Apple, in particular, gains leverage. Court records revealed that Google paid Apple $20 billion in 2022 and paid $26.3 billion in 2021 – the figure is not to any one company, but Apple likely represents the largest recipient – to remain Safari’s default search engine. Without exclusivity, Apple can entertain bids from Microsoft, OpenAI, or others – potentially extracting even more money by selling multiple placements or rotating defaults.
New UX experiments such as rotating search tiles, auction-based setup flows, or AI assistant shortcuts integrated into operating systems. Distribution partners like Samsung or Mozilla could pilot “multi-home defaults,” where Google, Bing, and an AI engine all coexist in visible slots.
Index-sharing and limited interaction data access remove barriers for rivals. Crawling the web is expensive; licensing Google’s index could accelerate challengers like Bing, Perplexity, or OpenAI ’s rumored search product.
But it’s not full equity. Without ads data and ranking signals, competitors must still differentiate on product experience. Think faster answers, vertical specialization, or superior AI integration. As I like to put it: Index access gives challengers legs, not lungs. A lot hangs on how “qualified competitor” is defined. A varying definition could limit access to a token few; a broad one could empower a new wave of vertical and AI-driven search entrants.
AI ASSISTANTS
The court acknowledged that generative AI reshaped its view of competition. Assistants like Copilot, Gemini, or Perplexity are increasingly acting as intent routers – answering directly, citing sources, or routing users to transactions without a traditional SERP. Perplexity AI is introducing Comet, a browser being touted as “a personal shopper and personal assistant all in one.” That means the battle for distribution may shift from browsers and search bars to AI copilots embedded in operating systems, apps, and devices. If users increasingly ask their assistant instead of typing a query, exclusivity deals matter less than who owns the assistant. For SEO and Search Engine Marketing SEM professionals, this accelerates the shift toward zero-click answers, assistant-ready content, and schema that supports citations.
PAY-PER-CLICK
PPC may effect advertising by increasing competition, impacting ad costs, and forcing changes to ad placement and compliance.
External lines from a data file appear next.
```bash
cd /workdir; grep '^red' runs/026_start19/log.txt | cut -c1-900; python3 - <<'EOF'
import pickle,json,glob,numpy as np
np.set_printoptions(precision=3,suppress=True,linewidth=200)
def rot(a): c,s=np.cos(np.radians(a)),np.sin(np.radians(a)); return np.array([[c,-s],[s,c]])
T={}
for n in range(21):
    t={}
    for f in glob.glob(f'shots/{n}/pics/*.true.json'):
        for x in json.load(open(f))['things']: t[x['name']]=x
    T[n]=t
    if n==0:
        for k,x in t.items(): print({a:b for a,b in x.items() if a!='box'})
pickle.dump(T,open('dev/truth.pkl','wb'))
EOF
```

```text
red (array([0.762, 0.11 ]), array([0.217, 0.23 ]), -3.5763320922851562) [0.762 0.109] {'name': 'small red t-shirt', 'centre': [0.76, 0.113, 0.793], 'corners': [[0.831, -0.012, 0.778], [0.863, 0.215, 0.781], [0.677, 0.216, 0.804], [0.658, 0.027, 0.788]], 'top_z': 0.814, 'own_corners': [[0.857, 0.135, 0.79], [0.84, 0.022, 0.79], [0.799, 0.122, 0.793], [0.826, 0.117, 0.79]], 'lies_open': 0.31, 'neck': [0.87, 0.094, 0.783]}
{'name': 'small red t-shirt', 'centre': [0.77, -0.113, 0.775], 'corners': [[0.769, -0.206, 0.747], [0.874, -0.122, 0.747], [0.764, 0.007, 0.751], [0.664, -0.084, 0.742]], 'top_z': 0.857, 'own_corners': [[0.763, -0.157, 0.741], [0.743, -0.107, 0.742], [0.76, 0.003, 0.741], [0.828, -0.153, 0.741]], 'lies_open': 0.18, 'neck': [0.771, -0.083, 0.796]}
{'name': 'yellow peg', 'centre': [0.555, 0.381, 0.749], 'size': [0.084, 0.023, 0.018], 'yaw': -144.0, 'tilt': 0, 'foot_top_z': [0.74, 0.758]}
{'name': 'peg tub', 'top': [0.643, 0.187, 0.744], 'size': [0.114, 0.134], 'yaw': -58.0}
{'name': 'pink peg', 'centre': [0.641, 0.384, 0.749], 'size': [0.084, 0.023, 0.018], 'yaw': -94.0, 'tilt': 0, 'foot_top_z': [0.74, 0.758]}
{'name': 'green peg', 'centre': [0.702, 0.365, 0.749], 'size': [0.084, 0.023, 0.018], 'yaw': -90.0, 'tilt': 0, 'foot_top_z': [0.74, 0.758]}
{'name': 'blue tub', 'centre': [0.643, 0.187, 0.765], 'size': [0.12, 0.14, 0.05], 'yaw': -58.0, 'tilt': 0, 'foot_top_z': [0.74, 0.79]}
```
Advertisers will need to diversify their strategies across platforms, as Google’s market position is altered by the antitrust decisions.
Inevitably, Google could face rising traffic acquisition costs (TAC) as Apple, Samsung, and carriers auction off default positions. Defending its distribution may get more expensive, eating into margins. Without a choice screen, search market share is likely to shift gradually, not collapse. Google’s U.S. query share to remain in the high 80s in the near term, with only single-digit erosion as rivals experiment with new models.
The Department of Justice’s separate antitrust case against Google’s ad-tech stack, is yet moving toward remedies hearings in Virginia. If that case results in structural changes – that could force Google to separate its publisher ad server from its exchange – it could reshape how search ads are purchased, measured, and monetized.
CONCLUSION
For publishers, the antitrust cases matter. If rivals gain footing with AI-driven assistants, referral traffic could diversify – but also become more volatile, depending on how assistants handle citations and click-throughs. Google’s case is far from over. The tech giant has long maintained it would file an appeal for both the remedies and Mehta’s findings that the tech company violated federal antitrust laws with its search engine dominance. It remains to be seen if the appeal will be filed or won.
Google stock has gained value since the antitrust ruling, rising over 8% after the decision that spared the company from having to sell its Chrome browser and Android operating system. This positive market reaction added significant value to Alphabet’s market capitalization.